There was one thing Philip had made up his mind to do.He didn't want to go back to the room he had rented because of the unbearable pain he had suffered there.He wrote a letter to inform the landlady.He wanted to take everything that belonged to him with him, and decided to rent some unfurnished rooms, which would be comfortable and cheap.His consideration was also due to the situation, because in the past year and a half, he had spent nearly seven hundred pounds, and he had to cut expenses as much as possible to make up for past losses.From time to time he looked to the future and shuddered.He had been a fool to spend so much on Mildred.But he knew in his heart that if things happened again, he would still be so angry.Philip was sometimes amused to think that his friends thought he was strong-willed, thoughtful, and level-headed because he was withdrawn and less exuberant.They thought him sensible, and unanimously praised him for his common sense.But he knew in his heart that his calm expression was just a mask that he put on his face consciously or unconsciously, its function was just like the protective color of a butterfly, on the contrary he was shocked by his weakness of will.He seemed to him like a lone leaf in the wind, swayed by every slight ripple of emotion, and when passion took hold of him he seemed helpless.He lost all self-control.He only appears to have self-control on the surface, because he is completely indifferent to many things that can move others.

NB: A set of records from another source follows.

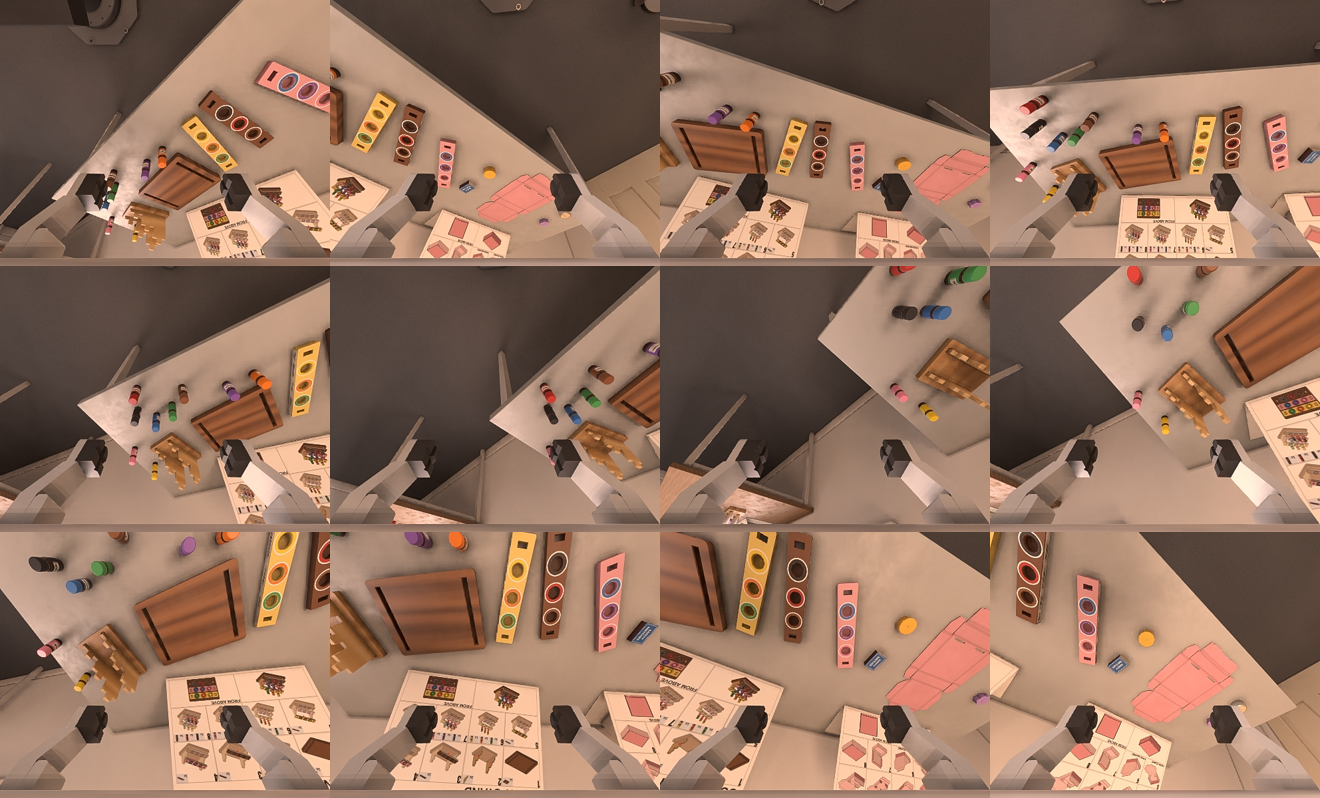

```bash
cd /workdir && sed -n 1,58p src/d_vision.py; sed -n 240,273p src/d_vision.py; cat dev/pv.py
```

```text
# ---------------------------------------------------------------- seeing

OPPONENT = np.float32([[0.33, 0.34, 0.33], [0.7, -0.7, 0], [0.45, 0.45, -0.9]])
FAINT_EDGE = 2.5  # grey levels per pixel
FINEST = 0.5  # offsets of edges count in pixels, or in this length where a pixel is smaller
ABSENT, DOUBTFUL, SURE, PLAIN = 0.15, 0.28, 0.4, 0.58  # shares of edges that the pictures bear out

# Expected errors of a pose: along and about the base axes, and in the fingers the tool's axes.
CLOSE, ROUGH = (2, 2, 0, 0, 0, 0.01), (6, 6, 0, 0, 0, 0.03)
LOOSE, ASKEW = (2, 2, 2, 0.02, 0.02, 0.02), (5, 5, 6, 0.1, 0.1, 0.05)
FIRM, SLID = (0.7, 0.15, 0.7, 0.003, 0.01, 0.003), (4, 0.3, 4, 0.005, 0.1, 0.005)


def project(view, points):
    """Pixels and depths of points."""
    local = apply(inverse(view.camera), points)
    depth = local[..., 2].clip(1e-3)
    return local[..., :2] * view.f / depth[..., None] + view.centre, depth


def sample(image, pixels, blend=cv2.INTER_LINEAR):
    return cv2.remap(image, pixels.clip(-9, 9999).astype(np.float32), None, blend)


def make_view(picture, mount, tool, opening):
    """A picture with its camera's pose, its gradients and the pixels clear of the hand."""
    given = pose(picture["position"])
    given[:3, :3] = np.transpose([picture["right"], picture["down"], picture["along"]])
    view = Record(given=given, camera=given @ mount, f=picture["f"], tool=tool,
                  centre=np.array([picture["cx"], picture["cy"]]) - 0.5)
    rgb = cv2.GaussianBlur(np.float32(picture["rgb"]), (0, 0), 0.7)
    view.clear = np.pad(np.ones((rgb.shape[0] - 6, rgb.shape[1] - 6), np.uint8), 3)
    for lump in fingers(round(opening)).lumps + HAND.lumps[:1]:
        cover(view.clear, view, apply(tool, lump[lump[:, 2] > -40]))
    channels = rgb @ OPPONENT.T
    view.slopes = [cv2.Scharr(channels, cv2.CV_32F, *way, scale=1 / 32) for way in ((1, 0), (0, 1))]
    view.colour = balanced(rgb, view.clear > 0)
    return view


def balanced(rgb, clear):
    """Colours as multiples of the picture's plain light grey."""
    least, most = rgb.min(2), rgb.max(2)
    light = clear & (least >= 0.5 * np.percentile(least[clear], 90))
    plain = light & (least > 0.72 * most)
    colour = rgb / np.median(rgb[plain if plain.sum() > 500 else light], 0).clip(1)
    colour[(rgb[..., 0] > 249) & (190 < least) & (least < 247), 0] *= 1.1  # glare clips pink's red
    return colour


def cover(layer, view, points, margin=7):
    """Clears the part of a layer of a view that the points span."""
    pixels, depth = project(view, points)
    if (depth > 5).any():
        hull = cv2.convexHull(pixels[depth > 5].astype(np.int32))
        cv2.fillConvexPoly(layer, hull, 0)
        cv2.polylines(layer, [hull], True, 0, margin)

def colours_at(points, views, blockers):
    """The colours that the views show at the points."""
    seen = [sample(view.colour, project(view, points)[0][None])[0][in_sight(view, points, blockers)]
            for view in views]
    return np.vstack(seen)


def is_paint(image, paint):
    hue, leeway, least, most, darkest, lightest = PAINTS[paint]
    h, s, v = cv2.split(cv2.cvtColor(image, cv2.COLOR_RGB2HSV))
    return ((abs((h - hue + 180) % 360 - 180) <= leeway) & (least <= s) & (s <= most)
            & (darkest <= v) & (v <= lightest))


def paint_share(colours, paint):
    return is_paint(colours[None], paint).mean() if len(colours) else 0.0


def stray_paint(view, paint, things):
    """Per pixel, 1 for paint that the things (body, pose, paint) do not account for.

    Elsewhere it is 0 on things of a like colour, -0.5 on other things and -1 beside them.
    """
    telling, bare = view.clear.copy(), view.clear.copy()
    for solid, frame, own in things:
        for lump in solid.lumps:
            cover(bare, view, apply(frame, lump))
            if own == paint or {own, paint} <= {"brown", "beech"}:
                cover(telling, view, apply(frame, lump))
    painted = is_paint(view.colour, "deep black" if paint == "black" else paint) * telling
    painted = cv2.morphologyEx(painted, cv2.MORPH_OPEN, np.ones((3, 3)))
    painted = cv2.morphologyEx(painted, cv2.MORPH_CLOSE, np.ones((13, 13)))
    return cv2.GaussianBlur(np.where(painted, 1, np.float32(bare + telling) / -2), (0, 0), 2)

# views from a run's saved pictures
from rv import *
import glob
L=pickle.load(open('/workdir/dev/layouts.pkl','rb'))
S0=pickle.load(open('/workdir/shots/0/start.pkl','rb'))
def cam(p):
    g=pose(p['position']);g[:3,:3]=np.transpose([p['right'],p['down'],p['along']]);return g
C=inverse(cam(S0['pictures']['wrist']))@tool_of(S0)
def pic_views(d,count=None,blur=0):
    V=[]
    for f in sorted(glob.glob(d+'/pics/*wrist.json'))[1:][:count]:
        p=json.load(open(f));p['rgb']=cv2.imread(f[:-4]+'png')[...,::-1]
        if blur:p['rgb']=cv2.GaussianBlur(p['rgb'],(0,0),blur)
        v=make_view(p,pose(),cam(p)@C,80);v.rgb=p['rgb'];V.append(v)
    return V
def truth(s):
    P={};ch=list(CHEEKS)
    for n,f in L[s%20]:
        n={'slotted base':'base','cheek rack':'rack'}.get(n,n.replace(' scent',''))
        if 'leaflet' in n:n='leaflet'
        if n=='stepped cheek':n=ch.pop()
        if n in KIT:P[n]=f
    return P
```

He brooded, somewhat ironically, on the philosophy by which he had settled down, for it had not served him much during the troubled times he had passed.He could not help wondering whether thoughts could really be of any help to a man at a crucial moment in his life's path.It seemed to him that he was completely swayed by a power alien to him, but still within him, which urged him like the great hellish wind that drove Paul and Francesca step by step into the abyss of crime. Own.He considered what he needed to do, and when to act, but seemed helpless, bewildered by instincts and emotions that were inexplicable even to himself.He acted like a machine, driven by the two forces of his environment and his personality.His reason is like a person watching from the sidelines, but unable to participate in it, just like the gods described by Epicurus, who sit on the nine heavens and watch what people do, but they are powerless to change the development of the situation, not even a little bit. Can't change.